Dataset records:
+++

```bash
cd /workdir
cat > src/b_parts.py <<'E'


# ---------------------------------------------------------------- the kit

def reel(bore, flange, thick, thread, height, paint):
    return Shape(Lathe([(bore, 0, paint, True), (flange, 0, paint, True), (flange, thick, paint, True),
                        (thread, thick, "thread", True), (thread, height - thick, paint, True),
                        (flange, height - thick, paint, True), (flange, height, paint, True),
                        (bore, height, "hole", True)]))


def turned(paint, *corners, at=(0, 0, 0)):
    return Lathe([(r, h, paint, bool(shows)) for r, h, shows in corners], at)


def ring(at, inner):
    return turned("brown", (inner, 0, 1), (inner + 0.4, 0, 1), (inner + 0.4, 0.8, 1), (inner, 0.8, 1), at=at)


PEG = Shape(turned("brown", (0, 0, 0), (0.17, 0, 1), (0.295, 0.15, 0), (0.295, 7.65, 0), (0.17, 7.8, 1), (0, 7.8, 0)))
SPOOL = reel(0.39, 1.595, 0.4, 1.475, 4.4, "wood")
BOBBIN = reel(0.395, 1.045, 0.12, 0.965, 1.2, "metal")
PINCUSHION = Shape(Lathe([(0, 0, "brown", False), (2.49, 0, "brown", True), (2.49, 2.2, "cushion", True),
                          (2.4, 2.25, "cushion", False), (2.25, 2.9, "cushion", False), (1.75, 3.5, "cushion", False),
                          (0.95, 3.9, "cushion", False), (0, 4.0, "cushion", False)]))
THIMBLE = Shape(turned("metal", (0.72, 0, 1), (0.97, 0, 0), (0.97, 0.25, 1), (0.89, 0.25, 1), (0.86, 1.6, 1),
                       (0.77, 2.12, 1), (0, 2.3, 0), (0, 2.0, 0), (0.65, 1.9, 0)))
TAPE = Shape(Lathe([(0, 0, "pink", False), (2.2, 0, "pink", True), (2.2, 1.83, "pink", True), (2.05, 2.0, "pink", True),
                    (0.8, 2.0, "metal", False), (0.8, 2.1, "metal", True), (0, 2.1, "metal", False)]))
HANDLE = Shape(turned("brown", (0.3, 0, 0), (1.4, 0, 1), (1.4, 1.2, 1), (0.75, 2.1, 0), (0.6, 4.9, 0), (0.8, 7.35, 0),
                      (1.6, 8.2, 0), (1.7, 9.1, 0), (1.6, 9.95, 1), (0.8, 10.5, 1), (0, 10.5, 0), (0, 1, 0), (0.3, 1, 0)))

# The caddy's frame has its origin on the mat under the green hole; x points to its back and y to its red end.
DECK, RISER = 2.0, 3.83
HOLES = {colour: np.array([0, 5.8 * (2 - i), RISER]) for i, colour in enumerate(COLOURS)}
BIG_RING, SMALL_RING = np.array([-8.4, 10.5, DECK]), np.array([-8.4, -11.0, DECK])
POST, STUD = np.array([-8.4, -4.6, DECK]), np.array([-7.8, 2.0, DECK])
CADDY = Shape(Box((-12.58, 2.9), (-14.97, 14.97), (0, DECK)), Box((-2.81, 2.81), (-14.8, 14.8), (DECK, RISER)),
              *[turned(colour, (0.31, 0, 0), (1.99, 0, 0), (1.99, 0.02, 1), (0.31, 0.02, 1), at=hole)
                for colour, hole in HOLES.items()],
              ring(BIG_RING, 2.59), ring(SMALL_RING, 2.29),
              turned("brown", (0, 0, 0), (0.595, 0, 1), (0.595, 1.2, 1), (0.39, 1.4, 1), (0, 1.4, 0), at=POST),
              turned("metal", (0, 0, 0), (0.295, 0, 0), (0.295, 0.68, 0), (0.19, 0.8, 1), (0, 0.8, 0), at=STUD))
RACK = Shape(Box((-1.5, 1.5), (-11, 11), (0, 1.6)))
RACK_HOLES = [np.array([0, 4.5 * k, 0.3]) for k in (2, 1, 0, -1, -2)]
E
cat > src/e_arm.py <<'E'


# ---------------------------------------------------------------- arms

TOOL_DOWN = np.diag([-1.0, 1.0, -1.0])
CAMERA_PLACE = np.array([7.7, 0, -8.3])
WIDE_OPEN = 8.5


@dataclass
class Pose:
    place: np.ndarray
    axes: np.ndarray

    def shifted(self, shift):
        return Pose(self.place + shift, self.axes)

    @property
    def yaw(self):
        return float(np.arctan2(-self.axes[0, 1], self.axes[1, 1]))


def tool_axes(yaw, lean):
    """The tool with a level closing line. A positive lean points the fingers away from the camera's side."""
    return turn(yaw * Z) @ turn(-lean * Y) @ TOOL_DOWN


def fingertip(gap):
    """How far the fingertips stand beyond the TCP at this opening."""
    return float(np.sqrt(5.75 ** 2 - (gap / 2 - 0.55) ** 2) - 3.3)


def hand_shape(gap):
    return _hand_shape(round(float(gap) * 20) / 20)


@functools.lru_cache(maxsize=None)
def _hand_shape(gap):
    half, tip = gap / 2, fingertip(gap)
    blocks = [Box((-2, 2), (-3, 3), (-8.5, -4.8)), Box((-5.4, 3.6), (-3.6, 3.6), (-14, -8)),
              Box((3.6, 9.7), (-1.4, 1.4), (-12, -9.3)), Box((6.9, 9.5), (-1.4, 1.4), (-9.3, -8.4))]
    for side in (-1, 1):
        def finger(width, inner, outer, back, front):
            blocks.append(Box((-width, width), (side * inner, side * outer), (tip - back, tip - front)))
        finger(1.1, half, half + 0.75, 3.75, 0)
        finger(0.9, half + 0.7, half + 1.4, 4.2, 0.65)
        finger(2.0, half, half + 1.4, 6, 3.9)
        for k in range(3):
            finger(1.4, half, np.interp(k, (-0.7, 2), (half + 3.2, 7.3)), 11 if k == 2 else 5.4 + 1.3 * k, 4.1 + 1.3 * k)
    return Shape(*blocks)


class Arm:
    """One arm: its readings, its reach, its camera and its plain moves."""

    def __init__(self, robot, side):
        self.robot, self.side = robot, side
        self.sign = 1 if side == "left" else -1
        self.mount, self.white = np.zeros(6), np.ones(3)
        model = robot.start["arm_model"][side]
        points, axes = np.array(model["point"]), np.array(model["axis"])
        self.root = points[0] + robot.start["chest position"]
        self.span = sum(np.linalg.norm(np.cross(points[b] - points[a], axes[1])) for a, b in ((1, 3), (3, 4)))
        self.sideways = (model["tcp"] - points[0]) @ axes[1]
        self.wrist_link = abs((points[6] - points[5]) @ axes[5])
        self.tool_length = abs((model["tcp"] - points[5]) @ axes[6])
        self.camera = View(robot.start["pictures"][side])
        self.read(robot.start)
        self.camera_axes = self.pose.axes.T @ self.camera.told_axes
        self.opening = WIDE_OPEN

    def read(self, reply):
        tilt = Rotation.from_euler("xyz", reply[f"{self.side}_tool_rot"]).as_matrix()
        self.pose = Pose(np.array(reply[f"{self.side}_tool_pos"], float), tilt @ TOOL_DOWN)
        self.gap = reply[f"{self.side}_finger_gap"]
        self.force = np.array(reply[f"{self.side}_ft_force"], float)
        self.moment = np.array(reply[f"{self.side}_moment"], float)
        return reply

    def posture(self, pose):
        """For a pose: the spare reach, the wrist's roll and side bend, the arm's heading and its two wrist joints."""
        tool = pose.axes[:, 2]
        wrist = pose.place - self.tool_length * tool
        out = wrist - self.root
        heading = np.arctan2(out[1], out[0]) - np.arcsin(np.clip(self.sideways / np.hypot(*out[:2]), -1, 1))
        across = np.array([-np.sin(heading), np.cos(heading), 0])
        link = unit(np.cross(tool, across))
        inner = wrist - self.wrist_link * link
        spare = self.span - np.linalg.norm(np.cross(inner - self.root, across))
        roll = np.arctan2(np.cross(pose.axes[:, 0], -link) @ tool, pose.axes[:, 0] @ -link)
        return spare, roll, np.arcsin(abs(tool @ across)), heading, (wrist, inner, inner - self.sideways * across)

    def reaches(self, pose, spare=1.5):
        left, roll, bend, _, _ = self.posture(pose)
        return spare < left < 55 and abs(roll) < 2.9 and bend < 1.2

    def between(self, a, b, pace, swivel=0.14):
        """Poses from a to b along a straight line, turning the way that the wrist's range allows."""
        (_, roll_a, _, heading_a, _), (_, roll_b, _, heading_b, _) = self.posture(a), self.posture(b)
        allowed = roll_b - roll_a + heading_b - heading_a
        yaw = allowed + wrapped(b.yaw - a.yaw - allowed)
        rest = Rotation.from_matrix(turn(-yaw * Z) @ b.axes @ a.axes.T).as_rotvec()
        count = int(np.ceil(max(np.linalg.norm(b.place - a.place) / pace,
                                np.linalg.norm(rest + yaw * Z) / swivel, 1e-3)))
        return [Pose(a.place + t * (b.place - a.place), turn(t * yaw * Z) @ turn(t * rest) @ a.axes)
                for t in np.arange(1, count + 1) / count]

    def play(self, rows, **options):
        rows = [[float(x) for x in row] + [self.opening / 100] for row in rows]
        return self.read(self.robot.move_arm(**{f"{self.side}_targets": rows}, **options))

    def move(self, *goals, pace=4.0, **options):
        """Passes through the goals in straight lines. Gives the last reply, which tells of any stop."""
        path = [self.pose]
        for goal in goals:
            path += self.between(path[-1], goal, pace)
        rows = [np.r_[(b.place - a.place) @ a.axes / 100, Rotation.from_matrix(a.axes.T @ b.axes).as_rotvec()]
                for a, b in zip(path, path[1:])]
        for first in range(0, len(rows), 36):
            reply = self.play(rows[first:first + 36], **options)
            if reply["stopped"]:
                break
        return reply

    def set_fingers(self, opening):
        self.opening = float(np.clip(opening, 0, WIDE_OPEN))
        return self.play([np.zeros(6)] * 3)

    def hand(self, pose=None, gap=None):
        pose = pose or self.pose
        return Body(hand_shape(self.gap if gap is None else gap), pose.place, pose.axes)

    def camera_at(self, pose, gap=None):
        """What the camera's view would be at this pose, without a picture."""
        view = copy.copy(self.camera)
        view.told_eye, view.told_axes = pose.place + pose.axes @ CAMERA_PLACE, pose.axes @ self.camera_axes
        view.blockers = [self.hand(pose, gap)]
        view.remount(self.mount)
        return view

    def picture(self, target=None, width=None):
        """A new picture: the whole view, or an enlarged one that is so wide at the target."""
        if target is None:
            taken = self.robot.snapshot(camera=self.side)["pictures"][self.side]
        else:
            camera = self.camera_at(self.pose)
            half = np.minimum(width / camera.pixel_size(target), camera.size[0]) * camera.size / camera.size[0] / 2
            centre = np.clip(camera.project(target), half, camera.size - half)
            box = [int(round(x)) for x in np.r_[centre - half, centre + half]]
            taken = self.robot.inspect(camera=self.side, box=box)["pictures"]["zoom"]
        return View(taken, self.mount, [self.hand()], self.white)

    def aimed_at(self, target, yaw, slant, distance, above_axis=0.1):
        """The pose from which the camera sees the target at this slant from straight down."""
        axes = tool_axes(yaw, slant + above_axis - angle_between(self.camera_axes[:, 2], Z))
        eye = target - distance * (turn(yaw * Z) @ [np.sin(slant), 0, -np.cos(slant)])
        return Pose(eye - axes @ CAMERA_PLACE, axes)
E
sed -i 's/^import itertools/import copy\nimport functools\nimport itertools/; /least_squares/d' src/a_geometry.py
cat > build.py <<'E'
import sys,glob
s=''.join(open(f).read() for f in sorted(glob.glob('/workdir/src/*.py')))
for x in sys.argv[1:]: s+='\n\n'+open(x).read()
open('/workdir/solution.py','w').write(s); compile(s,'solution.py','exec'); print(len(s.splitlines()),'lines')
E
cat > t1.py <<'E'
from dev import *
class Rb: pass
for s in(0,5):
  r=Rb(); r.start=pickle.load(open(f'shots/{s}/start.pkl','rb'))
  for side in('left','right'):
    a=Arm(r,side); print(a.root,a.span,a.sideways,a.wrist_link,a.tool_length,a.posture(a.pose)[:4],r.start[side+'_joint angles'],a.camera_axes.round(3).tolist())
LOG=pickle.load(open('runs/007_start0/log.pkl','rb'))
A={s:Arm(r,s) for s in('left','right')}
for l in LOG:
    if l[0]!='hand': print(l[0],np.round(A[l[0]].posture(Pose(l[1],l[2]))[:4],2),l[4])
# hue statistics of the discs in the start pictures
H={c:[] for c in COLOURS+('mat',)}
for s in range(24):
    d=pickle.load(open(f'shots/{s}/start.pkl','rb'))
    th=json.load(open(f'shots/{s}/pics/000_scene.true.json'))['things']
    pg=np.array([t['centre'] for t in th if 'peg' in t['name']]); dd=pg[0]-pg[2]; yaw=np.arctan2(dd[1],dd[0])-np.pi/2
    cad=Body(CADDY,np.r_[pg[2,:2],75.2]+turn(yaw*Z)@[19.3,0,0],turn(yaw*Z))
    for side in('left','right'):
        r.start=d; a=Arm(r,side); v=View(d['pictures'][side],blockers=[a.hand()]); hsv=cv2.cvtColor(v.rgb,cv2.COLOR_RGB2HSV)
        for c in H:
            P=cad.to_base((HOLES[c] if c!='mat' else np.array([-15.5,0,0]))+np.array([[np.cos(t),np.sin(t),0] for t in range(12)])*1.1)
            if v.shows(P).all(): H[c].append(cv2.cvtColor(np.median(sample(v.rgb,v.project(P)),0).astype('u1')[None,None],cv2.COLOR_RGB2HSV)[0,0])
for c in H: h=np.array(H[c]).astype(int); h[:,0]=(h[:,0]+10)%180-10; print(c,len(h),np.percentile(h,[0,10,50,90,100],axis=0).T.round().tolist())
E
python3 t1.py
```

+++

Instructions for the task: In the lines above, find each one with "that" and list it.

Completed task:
        """Poses from a to b along a straight line, turning the way that the wrist's range allows."""
        """A new picture: the whole view, or an enlarged one that is so wide at the target."""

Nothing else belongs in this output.